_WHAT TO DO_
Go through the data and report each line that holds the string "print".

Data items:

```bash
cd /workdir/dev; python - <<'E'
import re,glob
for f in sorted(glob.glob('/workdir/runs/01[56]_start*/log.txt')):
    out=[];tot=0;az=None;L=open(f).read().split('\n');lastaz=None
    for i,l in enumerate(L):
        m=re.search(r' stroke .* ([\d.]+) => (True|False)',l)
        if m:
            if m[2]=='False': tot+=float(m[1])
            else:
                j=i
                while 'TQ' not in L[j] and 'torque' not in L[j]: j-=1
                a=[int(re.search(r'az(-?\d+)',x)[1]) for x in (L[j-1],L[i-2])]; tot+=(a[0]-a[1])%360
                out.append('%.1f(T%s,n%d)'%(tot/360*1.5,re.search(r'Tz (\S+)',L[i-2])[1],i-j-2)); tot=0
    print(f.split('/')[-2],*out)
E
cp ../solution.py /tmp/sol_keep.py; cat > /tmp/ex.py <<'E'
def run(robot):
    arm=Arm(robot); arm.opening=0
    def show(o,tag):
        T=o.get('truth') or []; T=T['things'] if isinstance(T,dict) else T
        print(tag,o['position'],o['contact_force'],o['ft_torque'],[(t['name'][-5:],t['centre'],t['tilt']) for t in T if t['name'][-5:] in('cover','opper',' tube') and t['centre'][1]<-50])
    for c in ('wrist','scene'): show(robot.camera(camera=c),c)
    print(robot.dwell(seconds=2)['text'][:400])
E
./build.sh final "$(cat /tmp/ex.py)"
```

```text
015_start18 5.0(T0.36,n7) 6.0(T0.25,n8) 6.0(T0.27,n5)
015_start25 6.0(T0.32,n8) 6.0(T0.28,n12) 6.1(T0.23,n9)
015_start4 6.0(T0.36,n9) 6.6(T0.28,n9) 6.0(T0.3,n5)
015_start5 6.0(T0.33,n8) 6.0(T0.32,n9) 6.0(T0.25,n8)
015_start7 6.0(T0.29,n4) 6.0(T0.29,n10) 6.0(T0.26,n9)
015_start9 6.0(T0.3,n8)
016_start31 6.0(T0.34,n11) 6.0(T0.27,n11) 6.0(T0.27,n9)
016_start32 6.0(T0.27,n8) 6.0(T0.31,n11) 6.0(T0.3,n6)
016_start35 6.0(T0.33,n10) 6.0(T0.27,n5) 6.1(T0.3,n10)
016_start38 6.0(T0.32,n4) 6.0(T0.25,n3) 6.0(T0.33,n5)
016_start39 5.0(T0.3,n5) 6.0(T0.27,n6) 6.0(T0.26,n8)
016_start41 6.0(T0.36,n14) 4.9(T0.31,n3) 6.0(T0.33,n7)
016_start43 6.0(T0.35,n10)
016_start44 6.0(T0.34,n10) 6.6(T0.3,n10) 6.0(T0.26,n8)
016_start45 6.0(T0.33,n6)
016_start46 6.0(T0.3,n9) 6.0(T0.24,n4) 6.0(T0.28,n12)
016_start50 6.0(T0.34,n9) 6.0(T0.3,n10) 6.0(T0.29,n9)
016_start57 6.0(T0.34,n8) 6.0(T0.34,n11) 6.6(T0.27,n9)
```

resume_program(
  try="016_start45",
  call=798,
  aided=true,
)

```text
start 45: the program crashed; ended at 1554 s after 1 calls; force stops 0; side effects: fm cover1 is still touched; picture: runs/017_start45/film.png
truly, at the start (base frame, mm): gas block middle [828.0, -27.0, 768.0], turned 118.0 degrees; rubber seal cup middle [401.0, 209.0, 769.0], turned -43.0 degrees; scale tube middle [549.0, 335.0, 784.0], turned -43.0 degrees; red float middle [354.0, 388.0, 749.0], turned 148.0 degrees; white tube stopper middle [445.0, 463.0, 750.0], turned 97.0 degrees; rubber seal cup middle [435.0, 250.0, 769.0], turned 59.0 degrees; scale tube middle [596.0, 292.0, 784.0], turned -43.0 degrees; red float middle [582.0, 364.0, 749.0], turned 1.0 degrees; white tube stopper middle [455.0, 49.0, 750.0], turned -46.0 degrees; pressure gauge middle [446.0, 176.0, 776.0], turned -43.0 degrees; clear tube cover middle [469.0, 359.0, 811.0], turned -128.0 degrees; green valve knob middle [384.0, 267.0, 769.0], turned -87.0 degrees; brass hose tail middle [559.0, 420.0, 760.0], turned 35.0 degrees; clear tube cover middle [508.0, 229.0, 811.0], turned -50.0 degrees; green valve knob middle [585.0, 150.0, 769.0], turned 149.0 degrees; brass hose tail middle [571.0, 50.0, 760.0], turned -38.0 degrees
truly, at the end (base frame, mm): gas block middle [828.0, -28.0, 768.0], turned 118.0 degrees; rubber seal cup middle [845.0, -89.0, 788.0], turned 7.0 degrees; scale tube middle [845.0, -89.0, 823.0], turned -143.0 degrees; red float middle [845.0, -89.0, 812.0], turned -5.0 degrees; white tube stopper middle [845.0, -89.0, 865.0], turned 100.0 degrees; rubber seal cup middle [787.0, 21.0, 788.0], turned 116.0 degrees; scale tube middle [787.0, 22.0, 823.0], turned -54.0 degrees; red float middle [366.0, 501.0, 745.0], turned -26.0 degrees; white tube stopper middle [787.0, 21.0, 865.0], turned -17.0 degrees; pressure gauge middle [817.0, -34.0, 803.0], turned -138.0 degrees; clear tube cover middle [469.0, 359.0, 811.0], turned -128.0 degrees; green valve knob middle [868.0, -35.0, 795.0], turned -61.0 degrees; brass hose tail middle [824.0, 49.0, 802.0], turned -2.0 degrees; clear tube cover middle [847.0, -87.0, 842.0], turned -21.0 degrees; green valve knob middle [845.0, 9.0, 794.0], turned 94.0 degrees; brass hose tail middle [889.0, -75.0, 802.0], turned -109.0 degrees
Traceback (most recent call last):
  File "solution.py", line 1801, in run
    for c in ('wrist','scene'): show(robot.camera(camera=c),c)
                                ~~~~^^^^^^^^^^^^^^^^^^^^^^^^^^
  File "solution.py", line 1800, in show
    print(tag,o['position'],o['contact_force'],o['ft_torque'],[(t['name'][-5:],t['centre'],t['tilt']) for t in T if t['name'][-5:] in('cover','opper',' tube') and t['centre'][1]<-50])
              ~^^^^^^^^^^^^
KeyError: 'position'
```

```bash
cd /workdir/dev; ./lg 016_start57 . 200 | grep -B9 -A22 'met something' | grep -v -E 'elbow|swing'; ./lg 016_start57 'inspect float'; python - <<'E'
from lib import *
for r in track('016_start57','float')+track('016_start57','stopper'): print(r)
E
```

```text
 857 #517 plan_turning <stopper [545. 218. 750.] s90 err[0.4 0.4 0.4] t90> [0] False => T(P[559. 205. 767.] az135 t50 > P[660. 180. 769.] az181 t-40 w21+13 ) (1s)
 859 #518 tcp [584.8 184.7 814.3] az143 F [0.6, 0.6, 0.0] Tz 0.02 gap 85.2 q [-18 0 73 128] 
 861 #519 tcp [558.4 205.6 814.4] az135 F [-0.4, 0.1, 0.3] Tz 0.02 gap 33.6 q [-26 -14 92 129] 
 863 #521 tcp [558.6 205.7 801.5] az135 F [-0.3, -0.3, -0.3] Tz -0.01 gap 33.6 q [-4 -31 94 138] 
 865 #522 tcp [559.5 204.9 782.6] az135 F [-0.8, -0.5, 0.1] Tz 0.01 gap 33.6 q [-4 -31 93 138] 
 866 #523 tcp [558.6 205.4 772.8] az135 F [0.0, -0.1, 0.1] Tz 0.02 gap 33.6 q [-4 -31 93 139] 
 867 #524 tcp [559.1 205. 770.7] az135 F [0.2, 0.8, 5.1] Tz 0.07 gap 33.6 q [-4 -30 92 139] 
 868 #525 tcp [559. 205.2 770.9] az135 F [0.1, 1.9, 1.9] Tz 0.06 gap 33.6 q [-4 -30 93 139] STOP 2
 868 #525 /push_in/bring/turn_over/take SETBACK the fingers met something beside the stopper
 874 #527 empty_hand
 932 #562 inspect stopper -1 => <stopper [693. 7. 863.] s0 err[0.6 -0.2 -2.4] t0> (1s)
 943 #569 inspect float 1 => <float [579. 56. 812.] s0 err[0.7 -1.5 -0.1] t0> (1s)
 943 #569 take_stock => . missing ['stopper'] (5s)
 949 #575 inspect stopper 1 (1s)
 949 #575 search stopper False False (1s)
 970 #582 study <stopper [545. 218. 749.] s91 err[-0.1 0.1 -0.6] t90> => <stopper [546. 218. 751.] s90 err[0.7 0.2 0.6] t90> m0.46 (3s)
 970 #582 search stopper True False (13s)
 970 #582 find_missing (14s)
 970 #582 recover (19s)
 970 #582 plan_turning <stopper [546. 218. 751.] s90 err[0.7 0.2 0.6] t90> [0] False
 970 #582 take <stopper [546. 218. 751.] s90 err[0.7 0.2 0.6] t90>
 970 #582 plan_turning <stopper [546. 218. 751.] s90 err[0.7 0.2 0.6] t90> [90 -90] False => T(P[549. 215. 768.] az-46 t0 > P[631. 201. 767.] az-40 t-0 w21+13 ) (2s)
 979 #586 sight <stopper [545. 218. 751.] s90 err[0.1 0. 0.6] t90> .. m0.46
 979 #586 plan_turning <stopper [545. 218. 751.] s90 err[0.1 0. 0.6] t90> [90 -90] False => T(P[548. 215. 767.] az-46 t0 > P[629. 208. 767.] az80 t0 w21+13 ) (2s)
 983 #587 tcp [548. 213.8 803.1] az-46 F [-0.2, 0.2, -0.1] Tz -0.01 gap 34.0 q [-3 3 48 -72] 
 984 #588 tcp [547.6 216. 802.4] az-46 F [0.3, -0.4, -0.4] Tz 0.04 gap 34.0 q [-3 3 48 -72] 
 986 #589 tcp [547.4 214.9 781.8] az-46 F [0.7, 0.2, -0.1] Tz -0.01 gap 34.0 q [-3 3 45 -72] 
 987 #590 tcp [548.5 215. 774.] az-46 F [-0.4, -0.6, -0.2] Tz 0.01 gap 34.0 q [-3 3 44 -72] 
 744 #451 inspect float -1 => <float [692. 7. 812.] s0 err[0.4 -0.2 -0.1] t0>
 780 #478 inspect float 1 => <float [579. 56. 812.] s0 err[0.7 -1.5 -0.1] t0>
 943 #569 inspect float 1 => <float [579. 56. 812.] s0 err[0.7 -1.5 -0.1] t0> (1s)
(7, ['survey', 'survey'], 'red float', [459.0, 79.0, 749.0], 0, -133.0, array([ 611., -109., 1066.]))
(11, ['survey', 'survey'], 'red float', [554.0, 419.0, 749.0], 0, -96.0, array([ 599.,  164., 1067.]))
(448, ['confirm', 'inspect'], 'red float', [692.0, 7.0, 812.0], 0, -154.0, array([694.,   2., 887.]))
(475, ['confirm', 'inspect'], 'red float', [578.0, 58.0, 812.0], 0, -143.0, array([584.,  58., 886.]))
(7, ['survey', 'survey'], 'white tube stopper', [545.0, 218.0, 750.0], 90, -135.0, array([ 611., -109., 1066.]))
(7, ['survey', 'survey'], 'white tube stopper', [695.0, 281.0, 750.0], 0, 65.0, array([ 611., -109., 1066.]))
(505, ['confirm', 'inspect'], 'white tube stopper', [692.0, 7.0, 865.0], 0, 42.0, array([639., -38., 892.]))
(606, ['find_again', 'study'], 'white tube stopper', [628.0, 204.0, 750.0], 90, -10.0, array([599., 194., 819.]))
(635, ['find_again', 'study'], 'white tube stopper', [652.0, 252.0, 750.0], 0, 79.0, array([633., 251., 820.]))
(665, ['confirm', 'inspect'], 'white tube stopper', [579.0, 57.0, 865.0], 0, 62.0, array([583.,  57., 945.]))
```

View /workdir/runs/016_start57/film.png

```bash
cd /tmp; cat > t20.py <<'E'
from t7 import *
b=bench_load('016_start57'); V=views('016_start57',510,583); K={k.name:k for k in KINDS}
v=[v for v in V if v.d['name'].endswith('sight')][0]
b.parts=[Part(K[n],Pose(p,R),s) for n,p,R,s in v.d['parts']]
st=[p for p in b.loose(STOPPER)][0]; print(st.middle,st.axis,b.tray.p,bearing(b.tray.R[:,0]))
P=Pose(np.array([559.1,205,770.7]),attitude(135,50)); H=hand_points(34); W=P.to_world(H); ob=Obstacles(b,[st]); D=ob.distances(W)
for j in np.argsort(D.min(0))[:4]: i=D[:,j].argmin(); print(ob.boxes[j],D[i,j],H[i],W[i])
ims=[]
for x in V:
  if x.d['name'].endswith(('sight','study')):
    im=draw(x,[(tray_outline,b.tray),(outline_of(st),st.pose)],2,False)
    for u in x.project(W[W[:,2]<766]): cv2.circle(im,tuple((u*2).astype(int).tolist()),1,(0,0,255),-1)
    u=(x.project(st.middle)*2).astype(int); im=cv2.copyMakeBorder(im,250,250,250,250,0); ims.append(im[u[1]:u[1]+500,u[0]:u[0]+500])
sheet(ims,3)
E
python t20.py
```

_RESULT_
    print(f.split('/')[-2],*out)
        print(tag,o['position'],o['contact_force'],o['ft_torque'],[(t['name'][-5:],t['centre'],t['tilt']) for t in T if t['name'][-5:] in('cover','opper',' tube') and t['centre'][1]<-50])
    print(robot.dwell(seconds=2)['text'][:400])
    print(tag,o['position'],o['contact_force'],o['ft_torque'],[(t['name'][-5:],t['centre'],t['tilt']) for t in T if t['name'][-5:] in('cover','opper',' tube') and t['centre'][1]<-50])
for r in track('016_start57','float')+track('016_start57','stopper'): print(r)
st=[p for p in b.loose(STOPPER)][0]; print(st.middle,st.axis,b.tray.p,bearing(b.tray.R[:,0]))
for j in np.argsort(D.min(0))[:4]: i=D[:,j].argmin(); print(ob.boxes[j],D[i,j],H[i],W[i])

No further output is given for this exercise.